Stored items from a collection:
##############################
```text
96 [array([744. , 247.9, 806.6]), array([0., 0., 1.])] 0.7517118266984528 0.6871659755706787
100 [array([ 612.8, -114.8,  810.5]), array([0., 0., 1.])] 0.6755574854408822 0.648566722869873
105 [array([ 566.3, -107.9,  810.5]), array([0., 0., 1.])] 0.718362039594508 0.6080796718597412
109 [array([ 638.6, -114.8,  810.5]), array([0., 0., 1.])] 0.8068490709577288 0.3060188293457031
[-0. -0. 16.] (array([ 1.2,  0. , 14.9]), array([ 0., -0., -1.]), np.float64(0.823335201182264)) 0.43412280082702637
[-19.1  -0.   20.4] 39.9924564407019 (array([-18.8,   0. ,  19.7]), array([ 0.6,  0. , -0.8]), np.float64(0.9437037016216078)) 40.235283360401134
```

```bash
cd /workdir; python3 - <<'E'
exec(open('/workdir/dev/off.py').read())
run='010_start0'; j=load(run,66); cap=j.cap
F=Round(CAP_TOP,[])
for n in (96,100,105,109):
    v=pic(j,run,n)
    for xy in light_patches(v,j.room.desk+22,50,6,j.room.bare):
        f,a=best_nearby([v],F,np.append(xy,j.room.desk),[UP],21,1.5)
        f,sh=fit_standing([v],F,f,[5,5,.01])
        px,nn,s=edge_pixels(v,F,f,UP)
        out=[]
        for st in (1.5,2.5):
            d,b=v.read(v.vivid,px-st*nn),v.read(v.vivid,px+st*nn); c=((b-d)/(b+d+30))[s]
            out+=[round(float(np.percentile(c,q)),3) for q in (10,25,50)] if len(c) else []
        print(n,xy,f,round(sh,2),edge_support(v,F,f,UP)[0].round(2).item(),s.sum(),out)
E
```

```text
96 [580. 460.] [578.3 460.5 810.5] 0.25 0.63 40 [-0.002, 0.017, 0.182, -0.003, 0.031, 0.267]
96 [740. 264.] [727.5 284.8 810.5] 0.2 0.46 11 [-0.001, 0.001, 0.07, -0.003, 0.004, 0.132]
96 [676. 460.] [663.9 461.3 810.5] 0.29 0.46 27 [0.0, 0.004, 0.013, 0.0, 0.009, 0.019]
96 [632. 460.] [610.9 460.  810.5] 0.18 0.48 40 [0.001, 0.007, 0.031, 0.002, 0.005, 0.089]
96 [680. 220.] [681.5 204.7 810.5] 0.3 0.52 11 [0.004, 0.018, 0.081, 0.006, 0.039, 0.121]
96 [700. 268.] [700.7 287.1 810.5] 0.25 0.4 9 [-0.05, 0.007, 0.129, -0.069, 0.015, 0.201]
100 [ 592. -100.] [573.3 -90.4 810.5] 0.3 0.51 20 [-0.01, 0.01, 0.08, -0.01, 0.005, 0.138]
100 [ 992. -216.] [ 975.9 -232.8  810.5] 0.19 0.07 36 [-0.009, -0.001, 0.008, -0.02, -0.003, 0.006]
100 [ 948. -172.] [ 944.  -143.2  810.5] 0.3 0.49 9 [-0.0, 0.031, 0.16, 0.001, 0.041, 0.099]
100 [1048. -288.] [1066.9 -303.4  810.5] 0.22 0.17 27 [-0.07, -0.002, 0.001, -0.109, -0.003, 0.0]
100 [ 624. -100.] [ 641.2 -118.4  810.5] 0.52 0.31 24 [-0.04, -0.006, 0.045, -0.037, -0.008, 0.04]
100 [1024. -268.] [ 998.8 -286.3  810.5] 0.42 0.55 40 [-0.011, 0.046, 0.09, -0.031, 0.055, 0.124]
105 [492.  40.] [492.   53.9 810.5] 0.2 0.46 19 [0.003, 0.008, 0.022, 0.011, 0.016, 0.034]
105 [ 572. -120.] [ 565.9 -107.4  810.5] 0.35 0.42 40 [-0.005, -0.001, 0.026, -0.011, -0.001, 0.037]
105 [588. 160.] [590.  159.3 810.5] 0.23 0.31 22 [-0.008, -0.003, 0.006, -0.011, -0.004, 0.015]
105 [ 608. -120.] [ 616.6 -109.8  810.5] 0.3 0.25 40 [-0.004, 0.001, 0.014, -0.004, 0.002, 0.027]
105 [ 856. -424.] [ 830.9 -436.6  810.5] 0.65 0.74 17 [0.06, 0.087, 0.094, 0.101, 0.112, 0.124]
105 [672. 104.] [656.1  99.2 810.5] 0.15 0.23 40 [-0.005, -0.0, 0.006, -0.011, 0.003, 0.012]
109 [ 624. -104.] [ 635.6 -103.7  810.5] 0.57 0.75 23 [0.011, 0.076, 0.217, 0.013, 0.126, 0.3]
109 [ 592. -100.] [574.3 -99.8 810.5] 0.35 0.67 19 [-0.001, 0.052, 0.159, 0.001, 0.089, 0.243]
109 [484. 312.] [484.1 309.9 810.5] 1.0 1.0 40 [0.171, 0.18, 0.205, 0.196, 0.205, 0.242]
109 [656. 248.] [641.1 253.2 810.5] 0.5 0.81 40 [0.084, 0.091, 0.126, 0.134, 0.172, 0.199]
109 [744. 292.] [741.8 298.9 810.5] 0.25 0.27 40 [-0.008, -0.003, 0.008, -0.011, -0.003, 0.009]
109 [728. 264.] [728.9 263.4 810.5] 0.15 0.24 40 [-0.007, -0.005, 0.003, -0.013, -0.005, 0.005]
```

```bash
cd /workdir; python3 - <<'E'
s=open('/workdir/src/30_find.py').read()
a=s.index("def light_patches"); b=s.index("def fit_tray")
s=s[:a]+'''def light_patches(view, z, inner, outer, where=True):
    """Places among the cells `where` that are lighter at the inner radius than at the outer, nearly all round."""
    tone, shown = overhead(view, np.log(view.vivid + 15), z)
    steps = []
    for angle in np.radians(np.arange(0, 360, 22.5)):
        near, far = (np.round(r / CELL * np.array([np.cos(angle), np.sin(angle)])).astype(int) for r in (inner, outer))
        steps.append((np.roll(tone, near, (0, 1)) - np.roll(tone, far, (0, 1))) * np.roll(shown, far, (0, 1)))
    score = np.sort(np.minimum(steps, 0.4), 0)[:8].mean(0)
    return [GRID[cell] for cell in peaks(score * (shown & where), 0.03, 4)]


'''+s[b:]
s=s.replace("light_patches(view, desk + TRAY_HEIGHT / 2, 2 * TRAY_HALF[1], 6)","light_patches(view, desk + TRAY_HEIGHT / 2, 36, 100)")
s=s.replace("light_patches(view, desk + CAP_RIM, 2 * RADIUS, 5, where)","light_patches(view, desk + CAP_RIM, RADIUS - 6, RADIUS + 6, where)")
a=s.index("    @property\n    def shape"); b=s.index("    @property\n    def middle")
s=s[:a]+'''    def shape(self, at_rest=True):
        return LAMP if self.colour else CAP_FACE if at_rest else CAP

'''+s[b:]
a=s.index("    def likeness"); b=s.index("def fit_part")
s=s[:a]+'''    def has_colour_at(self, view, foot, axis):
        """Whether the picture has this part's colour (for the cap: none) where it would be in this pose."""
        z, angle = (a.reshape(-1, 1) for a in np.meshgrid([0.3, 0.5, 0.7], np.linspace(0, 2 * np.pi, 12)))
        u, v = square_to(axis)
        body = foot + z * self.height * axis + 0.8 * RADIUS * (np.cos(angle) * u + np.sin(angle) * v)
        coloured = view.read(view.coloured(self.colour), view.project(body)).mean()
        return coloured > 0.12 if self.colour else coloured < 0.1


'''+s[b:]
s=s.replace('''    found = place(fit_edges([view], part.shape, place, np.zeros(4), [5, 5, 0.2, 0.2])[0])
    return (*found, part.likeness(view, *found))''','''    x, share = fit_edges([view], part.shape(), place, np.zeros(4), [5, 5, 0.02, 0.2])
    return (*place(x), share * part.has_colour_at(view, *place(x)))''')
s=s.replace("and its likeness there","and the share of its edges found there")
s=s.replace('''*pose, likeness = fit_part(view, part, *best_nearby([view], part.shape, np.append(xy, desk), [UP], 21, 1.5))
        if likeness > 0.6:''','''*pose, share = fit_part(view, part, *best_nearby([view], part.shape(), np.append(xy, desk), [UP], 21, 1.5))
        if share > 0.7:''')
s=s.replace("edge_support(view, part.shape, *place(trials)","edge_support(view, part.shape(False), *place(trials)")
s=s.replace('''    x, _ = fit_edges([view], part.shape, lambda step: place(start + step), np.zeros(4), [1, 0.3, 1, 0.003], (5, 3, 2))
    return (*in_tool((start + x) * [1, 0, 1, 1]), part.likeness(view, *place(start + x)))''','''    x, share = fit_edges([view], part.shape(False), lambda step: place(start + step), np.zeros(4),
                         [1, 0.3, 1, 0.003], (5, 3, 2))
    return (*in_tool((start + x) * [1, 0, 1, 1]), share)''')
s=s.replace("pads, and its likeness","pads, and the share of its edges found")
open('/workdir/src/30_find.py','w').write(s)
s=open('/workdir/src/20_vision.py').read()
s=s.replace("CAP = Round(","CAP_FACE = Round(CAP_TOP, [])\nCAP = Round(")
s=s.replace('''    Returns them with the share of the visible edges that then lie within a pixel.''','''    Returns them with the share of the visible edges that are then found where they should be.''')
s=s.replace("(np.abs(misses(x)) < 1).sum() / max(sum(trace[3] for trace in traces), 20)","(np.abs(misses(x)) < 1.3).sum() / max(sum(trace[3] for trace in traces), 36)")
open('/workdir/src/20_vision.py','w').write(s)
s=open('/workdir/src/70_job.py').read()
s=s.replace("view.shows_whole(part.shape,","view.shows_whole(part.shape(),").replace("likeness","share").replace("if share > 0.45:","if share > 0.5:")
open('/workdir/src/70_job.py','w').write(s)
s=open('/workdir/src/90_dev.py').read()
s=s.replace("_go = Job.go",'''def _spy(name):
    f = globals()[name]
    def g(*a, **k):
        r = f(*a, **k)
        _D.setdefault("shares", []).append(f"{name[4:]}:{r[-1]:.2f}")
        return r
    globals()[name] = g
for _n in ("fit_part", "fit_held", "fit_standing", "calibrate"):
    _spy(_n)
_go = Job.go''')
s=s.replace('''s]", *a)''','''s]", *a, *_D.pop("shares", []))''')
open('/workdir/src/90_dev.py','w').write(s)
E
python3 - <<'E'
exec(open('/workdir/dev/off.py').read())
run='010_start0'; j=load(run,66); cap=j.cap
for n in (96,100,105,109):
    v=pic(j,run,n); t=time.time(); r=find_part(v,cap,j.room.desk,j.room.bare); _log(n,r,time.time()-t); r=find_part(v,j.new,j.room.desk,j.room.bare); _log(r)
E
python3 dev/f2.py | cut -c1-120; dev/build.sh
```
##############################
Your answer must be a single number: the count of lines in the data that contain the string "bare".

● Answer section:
2